Miracles occur as well. Rosa and Son’s cozy arrangement is upset almost from the start when a heretofore unmentioned twin brother, named l’Altro (“the other”) turns up, freshly released from prison. True to the classic Romantic tradition, l’Altro is everything his brother is not—a free spirit, voluptuous, dangerous with his ideas, his desires, his murky criminal past. He is indeed, in some way, each villager’s dark shadow other side. As he comes between his mother and brother, between Petula and Daniele, and between others, he embodies the philosophical contradiction which this novel explores — the “Law of the Excluded Middle.”

The unshakable foundational Western belief in binary vision will have everything as “either/or,” “’A or not-A,’” as l’Altro explains. (In this, he points out, Jews and Christians are one.) Something is right or wrong, good or bad, true or false.
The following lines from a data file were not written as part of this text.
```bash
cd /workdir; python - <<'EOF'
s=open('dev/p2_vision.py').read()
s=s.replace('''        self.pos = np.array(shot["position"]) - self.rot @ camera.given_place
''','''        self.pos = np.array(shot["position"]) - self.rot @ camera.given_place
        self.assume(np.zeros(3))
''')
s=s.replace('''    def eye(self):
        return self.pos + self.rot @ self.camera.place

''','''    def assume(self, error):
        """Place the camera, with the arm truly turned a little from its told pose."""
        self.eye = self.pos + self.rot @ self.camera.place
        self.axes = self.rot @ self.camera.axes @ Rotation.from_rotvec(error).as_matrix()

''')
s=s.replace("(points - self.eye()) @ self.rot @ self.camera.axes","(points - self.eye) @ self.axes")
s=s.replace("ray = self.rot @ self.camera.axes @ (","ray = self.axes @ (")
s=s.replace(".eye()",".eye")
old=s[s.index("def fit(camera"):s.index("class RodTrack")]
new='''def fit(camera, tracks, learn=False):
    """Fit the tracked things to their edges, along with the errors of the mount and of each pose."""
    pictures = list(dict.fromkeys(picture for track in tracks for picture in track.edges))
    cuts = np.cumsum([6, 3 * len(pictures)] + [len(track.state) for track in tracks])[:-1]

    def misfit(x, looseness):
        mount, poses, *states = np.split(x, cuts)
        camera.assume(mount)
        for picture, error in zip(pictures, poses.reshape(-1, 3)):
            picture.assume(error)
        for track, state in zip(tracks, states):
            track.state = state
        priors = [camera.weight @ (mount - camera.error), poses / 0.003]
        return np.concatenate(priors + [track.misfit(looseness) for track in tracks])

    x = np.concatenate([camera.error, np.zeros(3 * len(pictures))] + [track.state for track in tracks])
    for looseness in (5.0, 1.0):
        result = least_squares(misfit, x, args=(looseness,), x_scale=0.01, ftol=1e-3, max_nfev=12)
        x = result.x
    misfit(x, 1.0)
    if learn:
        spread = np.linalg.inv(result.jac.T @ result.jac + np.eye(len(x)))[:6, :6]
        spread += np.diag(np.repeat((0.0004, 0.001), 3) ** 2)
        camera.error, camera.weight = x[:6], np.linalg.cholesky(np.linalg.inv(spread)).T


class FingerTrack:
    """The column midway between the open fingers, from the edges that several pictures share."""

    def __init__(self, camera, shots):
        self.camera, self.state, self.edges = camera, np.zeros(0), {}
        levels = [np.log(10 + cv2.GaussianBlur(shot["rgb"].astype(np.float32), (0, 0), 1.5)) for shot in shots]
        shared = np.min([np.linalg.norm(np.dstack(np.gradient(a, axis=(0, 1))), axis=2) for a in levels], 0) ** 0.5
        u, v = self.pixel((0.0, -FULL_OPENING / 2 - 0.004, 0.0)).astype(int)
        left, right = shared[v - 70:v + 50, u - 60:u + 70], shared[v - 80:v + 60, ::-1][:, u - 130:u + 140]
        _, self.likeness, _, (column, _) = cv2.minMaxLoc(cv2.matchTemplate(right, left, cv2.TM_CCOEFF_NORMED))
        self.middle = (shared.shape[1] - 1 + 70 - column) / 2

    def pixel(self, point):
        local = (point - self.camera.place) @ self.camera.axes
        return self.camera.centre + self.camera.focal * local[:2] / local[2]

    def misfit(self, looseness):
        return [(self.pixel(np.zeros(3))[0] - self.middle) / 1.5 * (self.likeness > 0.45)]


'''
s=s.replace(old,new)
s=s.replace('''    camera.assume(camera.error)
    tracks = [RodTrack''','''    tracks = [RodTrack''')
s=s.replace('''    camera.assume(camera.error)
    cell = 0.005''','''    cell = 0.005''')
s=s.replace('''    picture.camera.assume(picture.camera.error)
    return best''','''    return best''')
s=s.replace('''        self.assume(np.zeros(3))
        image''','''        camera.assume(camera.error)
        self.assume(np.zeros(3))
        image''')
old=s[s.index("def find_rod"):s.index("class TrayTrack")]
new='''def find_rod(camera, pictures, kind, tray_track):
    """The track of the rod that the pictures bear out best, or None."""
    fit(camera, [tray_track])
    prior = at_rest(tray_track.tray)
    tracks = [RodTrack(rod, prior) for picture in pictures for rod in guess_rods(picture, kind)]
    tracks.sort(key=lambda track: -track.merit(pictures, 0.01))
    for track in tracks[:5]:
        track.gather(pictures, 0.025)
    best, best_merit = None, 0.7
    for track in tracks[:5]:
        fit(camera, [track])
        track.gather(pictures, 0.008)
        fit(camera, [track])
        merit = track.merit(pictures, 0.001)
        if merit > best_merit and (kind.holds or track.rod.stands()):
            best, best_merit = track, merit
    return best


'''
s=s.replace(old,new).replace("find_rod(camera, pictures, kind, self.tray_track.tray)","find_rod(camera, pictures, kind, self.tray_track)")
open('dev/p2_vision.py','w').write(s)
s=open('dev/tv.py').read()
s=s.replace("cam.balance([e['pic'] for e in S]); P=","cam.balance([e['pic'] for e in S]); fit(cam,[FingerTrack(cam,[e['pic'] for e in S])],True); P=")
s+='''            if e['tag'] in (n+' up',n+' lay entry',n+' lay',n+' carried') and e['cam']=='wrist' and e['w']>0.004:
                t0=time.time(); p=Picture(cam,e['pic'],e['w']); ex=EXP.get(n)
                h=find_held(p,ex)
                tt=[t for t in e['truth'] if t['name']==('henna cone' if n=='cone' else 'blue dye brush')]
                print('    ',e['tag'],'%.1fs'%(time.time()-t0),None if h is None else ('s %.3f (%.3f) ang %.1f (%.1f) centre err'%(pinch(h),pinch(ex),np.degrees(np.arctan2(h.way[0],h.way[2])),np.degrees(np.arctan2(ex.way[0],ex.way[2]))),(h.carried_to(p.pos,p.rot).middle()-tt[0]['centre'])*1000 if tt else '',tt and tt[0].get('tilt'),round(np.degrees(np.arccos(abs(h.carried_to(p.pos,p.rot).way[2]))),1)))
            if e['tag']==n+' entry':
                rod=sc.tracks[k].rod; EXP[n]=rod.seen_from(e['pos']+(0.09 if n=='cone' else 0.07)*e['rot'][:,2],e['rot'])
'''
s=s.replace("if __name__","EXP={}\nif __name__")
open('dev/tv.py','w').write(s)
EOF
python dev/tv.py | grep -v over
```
Legerdemain, every sort of conjuring succeeds to the degree that people see in either/or terms, even when the truth is plainly in front of them.

As Shapiro spins out one excluded middle after another, the enchantment of reality arises in the pages of Secrets of Sant’Angelo. In his second novel, Shapiro more than fulfills his promise as novelist. As the story closes, with some secrets revealed, Shapiro casts another spell upon his readers. What new secrets await these angel messengers half way up the mountain, in the excluded middle, between heaven and earth, between reality and imagination?